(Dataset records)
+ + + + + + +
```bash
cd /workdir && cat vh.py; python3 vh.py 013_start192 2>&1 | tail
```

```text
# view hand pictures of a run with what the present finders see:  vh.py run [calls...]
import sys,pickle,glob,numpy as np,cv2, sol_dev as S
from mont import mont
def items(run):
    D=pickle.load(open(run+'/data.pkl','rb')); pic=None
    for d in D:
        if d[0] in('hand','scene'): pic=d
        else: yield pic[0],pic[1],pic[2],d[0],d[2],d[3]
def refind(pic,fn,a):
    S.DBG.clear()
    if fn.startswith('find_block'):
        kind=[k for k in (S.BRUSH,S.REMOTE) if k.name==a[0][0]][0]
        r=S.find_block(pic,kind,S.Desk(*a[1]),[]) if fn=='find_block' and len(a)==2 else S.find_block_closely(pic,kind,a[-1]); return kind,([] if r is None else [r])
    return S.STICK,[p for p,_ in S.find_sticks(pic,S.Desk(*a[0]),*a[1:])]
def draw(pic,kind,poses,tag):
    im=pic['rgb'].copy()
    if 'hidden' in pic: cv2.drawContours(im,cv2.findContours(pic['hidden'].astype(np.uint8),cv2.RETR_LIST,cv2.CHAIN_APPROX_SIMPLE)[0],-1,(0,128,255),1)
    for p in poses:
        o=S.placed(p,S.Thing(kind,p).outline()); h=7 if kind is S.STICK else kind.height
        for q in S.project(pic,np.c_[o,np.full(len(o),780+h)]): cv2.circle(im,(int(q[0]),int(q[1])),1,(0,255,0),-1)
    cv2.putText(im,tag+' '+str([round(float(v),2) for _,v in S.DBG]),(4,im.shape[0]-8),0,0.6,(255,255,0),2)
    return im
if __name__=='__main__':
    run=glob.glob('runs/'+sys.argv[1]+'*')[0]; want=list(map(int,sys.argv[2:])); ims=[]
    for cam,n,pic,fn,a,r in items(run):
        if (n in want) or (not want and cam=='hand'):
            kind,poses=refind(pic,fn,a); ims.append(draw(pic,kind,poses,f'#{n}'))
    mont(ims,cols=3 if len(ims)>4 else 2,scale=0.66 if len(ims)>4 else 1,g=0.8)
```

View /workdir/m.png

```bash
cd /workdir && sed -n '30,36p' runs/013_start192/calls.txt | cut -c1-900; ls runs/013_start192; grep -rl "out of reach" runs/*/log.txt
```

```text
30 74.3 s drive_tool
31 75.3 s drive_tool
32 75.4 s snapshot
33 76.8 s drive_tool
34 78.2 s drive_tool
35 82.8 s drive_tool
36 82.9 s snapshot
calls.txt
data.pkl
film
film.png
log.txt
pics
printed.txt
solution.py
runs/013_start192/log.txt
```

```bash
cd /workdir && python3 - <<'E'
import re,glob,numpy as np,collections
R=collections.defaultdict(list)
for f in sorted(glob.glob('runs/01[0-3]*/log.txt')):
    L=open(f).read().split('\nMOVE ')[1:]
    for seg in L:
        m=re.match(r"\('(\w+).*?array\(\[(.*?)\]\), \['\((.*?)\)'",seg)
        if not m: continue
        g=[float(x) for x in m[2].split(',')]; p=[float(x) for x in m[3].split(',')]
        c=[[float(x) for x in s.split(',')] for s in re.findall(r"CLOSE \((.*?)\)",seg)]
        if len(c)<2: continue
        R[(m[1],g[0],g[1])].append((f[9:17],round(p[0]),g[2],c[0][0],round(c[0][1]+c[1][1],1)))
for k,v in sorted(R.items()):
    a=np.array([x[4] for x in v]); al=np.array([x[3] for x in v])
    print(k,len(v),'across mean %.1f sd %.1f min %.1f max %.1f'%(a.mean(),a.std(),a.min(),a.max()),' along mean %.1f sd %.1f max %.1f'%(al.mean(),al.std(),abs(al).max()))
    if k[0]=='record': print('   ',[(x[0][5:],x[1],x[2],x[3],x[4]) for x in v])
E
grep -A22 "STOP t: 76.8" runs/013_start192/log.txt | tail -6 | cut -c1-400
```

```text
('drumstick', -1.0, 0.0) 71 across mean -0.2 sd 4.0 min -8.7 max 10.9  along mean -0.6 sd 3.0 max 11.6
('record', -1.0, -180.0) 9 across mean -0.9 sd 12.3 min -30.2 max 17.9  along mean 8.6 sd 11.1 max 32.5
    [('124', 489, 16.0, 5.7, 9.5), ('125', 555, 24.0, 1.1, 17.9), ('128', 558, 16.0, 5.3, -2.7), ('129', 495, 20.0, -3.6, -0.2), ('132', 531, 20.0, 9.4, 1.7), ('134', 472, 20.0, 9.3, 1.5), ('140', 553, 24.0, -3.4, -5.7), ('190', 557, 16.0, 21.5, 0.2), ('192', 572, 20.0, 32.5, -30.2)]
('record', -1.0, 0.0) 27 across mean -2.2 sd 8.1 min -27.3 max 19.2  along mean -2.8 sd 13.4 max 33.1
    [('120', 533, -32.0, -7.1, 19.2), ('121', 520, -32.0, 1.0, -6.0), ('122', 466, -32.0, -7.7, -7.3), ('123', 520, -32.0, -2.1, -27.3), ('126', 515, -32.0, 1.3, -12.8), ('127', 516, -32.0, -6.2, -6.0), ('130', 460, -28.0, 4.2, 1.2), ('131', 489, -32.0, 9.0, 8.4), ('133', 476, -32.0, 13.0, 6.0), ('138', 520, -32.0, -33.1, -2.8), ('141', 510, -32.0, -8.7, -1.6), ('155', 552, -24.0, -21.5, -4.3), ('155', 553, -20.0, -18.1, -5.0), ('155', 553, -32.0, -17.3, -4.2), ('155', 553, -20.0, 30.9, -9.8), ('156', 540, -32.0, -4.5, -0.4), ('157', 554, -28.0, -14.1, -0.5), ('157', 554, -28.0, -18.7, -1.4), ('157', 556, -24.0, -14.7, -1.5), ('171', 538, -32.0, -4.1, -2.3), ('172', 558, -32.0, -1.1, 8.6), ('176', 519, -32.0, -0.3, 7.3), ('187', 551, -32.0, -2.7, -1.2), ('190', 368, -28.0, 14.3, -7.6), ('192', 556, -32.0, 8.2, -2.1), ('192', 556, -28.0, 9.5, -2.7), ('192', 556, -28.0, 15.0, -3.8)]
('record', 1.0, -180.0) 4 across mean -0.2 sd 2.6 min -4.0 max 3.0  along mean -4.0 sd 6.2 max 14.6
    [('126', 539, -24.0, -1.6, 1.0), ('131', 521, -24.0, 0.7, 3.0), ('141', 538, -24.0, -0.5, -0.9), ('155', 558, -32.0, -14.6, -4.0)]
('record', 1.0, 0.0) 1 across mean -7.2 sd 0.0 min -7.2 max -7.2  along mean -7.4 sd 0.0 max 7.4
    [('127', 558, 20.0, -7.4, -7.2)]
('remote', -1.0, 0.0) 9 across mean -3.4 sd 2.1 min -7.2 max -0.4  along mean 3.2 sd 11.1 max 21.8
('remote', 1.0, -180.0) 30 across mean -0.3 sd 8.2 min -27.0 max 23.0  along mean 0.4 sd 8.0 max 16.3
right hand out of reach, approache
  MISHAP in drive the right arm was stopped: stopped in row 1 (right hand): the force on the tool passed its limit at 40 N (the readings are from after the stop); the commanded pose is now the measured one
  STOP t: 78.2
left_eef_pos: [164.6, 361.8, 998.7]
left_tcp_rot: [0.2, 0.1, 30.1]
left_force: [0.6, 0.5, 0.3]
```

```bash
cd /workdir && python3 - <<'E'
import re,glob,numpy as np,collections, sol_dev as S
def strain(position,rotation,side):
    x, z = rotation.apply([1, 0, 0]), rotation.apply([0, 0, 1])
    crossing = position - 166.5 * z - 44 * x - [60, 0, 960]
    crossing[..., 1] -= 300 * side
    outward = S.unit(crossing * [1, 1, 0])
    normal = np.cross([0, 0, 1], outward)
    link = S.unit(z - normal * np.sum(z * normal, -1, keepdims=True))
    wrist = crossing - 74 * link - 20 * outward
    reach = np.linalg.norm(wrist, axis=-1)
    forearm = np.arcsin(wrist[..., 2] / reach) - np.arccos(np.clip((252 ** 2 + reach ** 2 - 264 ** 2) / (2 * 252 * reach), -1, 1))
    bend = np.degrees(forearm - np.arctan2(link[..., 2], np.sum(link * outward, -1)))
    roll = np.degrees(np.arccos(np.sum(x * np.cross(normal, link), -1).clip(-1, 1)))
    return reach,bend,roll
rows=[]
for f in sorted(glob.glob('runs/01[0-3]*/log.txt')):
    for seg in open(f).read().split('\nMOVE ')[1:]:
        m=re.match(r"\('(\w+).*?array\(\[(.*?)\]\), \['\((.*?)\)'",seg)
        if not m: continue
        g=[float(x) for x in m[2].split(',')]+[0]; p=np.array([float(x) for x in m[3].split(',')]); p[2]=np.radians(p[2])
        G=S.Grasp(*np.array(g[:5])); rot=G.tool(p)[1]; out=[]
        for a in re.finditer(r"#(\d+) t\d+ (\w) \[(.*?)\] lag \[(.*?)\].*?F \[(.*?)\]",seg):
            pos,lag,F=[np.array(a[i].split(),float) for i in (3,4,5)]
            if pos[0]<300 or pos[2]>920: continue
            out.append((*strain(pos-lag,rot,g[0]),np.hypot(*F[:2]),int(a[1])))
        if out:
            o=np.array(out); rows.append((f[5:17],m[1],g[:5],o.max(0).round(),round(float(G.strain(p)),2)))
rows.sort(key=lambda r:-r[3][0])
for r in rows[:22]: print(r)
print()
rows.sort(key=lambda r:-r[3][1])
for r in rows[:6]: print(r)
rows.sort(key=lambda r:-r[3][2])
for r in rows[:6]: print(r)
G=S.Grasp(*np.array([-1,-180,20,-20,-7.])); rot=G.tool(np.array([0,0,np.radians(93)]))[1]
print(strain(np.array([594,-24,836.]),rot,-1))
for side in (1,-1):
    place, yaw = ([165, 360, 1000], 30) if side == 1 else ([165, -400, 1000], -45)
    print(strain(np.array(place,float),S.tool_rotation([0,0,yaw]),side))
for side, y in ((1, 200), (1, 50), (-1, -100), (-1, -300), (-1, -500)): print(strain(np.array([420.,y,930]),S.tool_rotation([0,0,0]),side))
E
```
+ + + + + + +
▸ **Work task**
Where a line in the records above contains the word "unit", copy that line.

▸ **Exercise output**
    outward = S.unit(crossing * [1, 1, 0])
    link = S.unit(z - normal * np.sum(z * normal, -1, keepdims=True))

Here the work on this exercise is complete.